Interesting Choice of Words

by piztjw 8 Replies latest watchtower beliefs

  • piztjw
    piztjw

    I get into words, and why certain words are used, and the meaning of certain words as they are used, especially by the WT&T$. I noticed the way this statement about relief work in the Phillipines news article on j.worg was written:

    "An estimated 15 to 20 percent of those seeking refuge at the site are non-Witnesses."

    What is telling about the way it is written is that Merriam-Webster defines the word non as 2 : of little or no consequence : unimportant : worthless. However the word not is defined simply as 1- used as a function word to make negative a group of words or a word. One way of writing would imply simply not JW's, while the way it is written is belittling, demeaning, and derogatory. I know that this probably doesn't matter to very many others and may be thought of as a very small thing, but it is many cummulative small drops of water that can form a river that will flow for years cutting into the earth creating something as large as the Grand Canyon. So too with the WT&T$. Many small seemingly insignificant affronts to human dignity will carve a chasm of indifference that will never be bridged.

  • snare&racket
    snare&racket

    Probably talking about JW kids.....

  • AudeSapere
    AudeSapere

    Interesting observation.

    Also, the other non-JW's (aside from kids) might be UnBelieving Mates...?

    -Aude.

  • Island Man
    Island Man

    I don't think there was any nefarious intentions by that statement a la demeaning non-Witnesses. I think it's just Watchtower trying hard to break the truthful stereotype that the JW organization, in times of disaster, tend to give help only to JWs. I don't see anything remotely demeaning or nefarious about the term non-Witness. If they had said 'worldly' it would have been a different matter.

  • mynameislame
    mynameislame

    It does seem odd to call them non-Wittnesses even if it wasn't to demean them in some way. Maybe just a PR move written by one of the "10 years of reading the Awake" educated JWs.

    Honestly that number seems rather low considering, as snare&racket and AudeSapere pointed out, that many of these are likely non-baptised children and mates.

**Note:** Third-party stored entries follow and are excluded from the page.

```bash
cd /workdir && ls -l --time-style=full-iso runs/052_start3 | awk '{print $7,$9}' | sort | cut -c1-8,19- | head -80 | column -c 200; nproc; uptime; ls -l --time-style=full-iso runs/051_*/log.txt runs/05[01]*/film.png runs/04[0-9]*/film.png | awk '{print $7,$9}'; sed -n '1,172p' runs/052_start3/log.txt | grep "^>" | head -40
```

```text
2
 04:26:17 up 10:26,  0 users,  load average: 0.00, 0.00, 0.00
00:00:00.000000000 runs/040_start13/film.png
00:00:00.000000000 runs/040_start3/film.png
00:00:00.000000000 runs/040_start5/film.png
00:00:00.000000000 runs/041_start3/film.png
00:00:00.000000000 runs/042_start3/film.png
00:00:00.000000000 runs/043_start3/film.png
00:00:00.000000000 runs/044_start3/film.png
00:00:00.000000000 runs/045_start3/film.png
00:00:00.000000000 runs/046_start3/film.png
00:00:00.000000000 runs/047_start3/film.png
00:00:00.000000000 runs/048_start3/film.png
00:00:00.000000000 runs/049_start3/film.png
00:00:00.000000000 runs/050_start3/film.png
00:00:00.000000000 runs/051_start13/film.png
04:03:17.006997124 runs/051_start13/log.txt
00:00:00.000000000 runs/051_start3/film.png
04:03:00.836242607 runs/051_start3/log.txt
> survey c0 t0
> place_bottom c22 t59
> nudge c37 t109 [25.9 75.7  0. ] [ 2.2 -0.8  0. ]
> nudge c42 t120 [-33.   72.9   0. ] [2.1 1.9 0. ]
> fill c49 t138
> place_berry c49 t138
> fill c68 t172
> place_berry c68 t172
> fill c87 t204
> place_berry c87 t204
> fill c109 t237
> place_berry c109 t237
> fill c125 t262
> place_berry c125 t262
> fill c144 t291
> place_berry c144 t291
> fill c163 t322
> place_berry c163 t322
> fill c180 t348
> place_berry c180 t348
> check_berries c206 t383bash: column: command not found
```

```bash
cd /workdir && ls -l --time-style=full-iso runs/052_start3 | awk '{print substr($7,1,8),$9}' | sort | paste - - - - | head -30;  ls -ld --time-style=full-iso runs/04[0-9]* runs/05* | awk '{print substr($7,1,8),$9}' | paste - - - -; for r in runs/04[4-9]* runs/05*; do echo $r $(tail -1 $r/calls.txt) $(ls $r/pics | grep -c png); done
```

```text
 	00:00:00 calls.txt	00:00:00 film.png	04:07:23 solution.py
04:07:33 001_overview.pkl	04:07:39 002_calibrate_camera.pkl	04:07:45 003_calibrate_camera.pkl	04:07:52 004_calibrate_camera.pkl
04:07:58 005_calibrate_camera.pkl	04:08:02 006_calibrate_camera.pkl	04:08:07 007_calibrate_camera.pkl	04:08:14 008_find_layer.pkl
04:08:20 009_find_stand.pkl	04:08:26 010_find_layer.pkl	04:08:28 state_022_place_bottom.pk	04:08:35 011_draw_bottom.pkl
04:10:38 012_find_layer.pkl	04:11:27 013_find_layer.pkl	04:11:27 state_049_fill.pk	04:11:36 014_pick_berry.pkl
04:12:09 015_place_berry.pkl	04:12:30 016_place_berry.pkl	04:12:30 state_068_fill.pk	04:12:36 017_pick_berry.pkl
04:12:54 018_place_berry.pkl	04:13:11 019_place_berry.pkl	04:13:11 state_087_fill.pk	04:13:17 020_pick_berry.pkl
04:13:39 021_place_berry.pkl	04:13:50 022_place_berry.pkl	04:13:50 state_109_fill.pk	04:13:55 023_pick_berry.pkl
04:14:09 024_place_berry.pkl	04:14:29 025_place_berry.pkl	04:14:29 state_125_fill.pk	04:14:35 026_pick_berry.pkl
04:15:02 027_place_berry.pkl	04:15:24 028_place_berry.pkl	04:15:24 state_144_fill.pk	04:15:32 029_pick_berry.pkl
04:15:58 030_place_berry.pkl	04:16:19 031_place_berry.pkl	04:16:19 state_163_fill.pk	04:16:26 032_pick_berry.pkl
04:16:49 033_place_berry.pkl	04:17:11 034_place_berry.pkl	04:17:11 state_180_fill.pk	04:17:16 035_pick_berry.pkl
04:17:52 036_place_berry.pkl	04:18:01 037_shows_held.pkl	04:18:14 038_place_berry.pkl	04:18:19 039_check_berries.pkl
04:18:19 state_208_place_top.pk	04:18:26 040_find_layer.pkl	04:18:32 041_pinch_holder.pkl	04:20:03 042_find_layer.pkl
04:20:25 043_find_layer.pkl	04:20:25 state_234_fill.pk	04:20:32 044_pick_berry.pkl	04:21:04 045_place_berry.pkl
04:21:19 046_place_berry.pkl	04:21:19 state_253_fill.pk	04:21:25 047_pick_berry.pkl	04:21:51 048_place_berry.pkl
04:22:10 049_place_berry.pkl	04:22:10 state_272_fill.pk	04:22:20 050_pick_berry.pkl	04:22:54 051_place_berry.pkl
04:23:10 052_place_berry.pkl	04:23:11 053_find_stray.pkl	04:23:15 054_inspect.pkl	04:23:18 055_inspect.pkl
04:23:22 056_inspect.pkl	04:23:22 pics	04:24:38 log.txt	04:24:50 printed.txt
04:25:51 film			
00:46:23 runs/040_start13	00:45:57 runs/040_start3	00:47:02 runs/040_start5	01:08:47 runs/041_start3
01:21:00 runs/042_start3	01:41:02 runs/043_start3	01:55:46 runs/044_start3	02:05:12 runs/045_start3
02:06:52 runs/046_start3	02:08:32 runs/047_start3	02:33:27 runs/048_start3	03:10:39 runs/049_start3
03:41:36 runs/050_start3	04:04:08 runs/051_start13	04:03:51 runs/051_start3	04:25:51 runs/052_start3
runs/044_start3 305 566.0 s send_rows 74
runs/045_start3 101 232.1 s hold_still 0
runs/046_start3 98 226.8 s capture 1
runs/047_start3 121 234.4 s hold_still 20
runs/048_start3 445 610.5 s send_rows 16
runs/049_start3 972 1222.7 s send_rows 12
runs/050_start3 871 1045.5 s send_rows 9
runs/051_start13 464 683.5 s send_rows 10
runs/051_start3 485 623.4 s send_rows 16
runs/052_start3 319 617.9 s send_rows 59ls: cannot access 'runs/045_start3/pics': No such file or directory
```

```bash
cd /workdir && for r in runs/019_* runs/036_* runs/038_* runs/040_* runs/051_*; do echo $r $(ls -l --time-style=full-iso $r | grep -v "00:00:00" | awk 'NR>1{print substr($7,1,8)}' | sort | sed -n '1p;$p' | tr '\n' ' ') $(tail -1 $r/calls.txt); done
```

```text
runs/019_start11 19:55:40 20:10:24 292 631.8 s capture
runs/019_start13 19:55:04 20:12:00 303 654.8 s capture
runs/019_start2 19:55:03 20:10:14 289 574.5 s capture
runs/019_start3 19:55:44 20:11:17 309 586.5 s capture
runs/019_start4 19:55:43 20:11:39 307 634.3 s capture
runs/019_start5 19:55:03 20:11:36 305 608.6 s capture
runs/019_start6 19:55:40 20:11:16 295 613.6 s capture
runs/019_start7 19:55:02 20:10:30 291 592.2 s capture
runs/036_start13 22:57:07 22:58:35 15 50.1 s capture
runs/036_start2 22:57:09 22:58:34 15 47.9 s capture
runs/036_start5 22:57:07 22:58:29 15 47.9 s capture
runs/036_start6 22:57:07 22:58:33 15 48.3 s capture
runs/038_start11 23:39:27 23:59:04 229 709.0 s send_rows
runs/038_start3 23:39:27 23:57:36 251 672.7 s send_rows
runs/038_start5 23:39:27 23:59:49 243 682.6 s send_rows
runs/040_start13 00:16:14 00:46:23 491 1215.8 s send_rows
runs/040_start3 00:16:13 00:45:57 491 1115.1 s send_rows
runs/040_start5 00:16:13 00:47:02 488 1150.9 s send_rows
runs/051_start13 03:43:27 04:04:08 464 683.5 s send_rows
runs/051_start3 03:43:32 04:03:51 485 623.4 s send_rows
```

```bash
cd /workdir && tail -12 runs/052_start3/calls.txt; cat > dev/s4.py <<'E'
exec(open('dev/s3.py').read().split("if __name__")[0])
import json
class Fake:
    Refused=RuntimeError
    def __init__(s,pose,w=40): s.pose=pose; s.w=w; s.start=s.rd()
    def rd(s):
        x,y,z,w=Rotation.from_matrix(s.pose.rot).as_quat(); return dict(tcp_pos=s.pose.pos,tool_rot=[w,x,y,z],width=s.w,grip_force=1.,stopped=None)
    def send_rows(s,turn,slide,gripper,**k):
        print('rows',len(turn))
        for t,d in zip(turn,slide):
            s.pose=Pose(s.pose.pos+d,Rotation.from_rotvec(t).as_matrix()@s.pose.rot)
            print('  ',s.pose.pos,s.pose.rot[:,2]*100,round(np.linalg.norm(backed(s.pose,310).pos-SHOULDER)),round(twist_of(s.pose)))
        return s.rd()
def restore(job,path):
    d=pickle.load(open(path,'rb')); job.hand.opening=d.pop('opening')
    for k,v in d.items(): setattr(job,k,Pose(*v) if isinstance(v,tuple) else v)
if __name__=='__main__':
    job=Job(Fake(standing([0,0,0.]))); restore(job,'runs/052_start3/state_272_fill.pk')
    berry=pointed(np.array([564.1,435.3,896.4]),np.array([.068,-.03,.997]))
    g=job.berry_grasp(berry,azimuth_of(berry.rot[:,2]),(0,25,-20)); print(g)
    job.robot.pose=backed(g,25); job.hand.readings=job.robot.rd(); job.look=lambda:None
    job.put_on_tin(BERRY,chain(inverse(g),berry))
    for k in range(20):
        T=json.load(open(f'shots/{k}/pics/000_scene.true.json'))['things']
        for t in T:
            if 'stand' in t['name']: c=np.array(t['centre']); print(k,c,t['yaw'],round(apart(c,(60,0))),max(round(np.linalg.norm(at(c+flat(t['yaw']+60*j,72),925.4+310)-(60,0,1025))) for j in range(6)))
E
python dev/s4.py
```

And it didn't say they were permitted to enter, just that they were seeking refuge. Wonder if that has any meaning?

  • Oubliette
    Oubliette

    So what does the expression "wordly people" imply? Goat-like ones?

  • leaving_quietly
    leaving_quietly

    That is definition #2, according to your dictionary. Definition #1 (via the online Merriam-Webster dictionary) is: " not : other than : reverse of : absence of". There is nothing wrong with using "non-Witnesses" and most certainly was not intended to belittle them. Sometimes we get a little sensitive on stuff like this, reading into it things that most likely are not there.

  • Vidiot
    Vidiot

    I used the phrase "non-Witnesses" even when I was still a JW because "worldy" had become too much of a pejorative label and I was uncomfortable with it.

  • Oubliette
    Oubliette

    It's all about "The Other"

    • It has been used in social science to understand the processes by which societies and groups exclude 'Others' whom they want to subordinate or who do not fit into their society. The concept of 'otherness' is also integral to the comprehending of a person, as people construct roles for themselves in relation to an 'other' as part of a process of reaction that is not necessarily related to stigmatization or condemnation.